The other most difficult thing from this experience was waking up the next morning. As soon as I opened my eyes, I awoke to the reality that my aunt was gone and that she died so traumatically. I started sobbing the moment I woke up. David and I then went for a walk, and it helped stop the tears.
Our plans were to leave for Davis that day (Thursday). But not before seeing Annie one more time, and not before helping my family somehow in some way. And we did help out in a small, but meaningful way – we helped move the mattress on which my aunt had died out of the house. As we walked to the bedroom, I asked David if he was ready. He said no. There was some blood on the floor, and the mattress had a circle of dried blood. It was like a scene from a movie, and that’s what it felt like. A movie. Yes, there was a dark red circle on the mattress, but my reality didn’t believe that it was my aunt’s. It was a king-size mattress and as we maneuvered it out of the house, the mattress would fold. And that’s when we saw it. I remember staring at it in shock. The blood was bright red oozing out of the mattress. As fresh as the blood I see when I draw blood on patients. It makes sense considering she lost liters of blood and it had only been a day, but it’s a sight I never thought I would ever have to see. No one does.

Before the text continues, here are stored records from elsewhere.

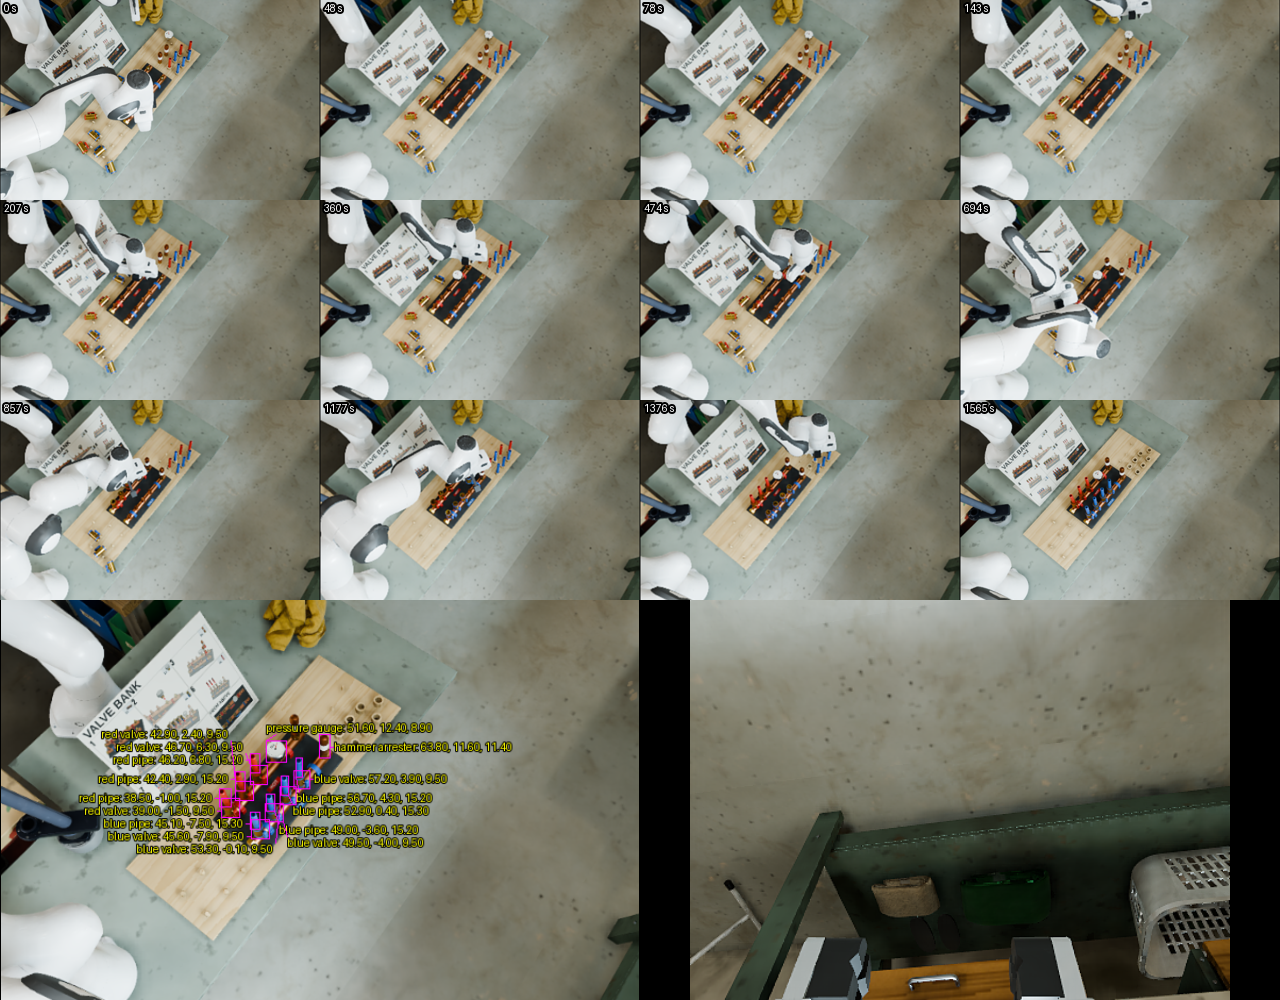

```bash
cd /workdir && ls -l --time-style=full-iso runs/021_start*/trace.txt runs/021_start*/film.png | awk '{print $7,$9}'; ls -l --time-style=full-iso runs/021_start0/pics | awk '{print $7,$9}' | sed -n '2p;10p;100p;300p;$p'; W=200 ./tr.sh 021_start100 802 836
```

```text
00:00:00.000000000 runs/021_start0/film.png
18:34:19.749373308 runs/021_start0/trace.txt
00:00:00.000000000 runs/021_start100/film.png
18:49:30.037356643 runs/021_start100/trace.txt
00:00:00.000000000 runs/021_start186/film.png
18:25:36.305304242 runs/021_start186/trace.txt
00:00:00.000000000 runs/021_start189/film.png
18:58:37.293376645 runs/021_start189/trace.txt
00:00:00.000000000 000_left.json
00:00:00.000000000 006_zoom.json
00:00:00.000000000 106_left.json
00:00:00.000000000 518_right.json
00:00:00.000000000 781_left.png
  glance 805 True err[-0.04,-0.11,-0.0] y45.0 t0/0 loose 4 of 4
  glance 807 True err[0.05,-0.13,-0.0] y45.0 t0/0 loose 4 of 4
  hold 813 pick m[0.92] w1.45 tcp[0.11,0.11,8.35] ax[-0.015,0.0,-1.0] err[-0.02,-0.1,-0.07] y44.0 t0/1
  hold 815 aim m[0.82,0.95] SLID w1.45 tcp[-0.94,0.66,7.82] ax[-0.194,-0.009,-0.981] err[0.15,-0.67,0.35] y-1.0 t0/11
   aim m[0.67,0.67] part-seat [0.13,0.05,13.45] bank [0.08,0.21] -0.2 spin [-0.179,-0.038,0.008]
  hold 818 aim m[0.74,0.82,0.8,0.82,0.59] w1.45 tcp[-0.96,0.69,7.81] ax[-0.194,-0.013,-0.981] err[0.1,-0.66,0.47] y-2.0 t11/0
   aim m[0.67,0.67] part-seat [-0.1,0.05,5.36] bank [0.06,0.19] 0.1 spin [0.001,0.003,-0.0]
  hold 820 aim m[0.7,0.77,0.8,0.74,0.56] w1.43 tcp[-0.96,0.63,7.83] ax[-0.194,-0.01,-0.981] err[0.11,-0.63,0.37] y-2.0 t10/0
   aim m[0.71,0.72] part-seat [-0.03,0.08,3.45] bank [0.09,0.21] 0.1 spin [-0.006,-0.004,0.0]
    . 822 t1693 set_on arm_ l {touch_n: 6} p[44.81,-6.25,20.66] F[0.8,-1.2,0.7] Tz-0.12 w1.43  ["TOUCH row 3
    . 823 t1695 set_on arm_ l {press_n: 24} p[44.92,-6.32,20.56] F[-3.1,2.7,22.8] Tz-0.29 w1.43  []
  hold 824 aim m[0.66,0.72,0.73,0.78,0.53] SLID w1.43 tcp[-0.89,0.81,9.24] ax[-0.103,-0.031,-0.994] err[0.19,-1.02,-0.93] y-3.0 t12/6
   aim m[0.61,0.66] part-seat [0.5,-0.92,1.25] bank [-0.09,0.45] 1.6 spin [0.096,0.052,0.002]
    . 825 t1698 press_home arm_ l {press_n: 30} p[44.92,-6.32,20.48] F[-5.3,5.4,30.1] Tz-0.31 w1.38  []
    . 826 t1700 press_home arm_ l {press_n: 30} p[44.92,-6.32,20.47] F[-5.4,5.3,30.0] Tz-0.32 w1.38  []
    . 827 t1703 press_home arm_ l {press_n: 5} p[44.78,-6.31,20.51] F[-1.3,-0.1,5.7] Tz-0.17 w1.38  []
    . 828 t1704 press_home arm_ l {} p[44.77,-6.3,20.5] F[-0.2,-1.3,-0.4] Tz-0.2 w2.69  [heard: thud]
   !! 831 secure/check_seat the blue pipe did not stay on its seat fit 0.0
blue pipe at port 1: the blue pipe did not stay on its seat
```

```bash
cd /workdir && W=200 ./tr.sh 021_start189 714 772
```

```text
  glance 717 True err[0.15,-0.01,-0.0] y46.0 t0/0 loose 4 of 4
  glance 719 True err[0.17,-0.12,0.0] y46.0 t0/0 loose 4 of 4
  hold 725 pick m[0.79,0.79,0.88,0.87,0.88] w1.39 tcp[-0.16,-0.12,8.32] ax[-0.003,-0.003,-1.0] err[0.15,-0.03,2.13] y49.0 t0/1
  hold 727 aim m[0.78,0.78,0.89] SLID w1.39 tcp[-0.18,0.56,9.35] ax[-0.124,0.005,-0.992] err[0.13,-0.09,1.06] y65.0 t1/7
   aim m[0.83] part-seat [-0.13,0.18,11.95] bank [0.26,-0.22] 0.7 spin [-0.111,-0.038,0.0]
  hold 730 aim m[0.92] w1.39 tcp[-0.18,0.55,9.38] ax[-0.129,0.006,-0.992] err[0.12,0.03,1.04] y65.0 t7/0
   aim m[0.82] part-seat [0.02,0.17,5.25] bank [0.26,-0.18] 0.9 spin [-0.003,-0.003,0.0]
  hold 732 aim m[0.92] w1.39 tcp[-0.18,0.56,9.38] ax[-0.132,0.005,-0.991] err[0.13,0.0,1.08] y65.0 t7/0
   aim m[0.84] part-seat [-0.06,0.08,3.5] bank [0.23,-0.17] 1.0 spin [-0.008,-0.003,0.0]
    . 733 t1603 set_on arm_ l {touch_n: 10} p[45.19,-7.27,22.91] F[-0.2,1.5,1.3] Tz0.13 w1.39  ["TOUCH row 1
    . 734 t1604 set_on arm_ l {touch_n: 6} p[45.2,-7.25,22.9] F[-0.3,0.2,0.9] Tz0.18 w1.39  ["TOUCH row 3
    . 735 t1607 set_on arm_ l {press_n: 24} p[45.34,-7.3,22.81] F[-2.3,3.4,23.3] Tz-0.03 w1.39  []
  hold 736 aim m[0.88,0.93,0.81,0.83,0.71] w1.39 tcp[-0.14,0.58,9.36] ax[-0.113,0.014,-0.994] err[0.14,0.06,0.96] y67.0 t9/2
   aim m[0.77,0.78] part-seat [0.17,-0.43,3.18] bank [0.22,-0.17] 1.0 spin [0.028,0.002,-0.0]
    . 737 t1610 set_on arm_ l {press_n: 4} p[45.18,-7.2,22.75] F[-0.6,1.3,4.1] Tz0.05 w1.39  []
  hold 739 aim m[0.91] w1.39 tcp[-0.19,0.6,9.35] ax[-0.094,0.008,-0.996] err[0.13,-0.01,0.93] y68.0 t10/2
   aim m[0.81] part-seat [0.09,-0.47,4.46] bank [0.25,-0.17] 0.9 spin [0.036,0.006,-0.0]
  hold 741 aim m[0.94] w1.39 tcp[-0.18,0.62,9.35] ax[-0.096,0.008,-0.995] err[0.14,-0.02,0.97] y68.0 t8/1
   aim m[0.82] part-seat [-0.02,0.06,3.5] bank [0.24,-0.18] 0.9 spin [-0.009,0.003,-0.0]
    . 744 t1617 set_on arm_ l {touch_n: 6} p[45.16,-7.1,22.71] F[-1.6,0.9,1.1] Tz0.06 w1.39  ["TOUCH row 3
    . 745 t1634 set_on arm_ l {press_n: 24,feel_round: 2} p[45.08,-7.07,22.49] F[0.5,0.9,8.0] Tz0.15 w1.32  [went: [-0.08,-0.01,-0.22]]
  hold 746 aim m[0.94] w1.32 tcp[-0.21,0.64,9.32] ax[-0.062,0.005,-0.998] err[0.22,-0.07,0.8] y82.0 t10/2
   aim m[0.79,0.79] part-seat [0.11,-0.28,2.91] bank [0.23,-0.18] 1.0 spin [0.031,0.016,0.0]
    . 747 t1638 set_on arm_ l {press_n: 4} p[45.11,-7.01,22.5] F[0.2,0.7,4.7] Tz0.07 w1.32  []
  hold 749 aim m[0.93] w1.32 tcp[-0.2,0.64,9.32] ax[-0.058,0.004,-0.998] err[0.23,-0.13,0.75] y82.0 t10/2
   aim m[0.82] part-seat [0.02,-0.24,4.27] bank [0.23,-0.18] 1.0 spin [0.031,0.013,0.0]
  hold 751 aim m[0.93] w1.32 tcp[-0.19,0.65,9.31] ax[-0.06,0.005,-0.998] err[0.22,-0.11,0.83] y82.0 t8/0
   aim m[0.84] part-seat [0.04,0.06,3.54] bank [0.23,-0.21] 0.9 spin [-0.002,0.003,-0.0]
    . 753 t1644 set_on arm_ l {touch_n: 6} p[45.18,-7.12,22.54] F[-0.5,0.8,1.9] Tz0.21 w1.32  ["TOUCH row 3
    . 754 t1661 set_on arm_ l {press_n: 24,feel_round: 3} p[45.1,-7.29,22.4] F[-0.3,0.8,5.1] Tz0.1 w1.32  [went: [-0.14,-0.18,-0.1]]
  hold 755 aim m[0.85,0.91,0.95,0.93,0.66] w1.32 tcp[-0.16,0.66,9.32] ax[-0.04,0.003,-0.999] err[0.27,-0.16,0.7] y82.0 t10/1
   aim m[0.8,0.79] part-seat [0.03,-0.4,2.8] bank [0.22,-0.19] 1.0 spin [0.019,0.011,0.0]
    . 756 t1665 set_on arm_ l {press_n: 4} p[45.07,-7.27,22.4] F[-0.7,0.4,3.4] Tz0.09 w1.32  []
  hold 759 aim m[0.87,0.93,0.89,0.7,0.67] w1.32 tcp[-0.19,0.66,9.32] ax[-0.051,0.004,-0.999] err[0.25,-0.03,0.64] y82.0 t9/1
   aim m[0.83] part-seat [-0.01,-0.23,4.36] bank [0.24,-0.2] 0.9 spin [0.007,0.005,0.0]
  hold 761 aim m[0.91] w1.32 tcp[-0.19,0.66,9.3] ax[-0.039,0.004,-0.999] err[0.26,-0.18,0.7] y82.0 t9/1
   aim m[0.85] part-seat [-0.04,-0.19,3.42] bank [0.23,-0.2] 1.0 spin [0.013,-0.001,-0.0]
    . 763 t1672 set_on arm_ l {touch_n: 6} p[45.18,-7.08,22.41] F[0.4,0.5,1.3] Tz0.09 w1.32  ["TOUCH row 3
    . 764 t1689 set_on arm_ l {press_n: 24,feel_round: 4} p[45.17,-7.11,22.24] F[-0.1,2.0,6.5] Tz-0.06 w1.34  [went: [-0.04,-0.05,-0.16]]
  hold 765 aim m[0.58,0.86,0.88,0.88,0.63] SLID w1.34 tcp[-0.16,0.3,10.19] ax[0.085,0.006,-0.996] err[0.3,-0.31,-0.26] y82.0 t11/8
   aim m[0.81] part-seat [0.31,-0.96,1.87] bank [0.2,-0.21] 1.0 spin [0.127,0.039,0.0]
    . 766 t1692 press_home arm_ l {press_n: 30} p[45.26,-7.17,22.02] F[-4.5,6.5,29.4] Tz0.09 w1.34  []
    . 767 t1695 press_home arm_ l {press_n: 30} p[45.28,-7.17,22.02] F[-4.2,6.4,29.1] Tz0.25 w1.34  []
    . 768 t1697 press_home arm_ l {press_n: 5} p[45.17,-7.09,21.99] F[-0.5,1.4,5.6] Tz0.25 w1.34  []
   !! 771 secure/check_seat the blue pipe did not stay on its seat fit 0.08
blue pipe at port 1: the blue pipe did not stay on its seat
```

Bak Fu also helped us move the mattress. He’s a very serious man, who does what needs to get done. Annie told me he cried at the hospital when he kissed Bak Long’s cheek and said goodbye. I’ve never seen him cry. I wasn’t there to see it, but the image of the strongest man I know crying as he kisses my unconscious Bak Long’s cheek still instantly brings a lump to my throat.
Bak Long’s purse and sweater were sitting on the couch in the house. Like she was home. I remember staring at it too, struggling to believe that she will never use her purse again.
This tragedy was not just any death. She stabbed herself in the chest, and the knife went through to her back. She leaves behind my favorite cousin, who is about to graduate high school. She was one of the sweetest women in my life. She was so loving and nurturing and caring. But she was sick and suffering. She hadn’t been herself in the past year, the mental illness consumed her. So I am terribly sad and will miss her so much. But I’m not asking “why?” There really are no questions to ask, we can only move forward.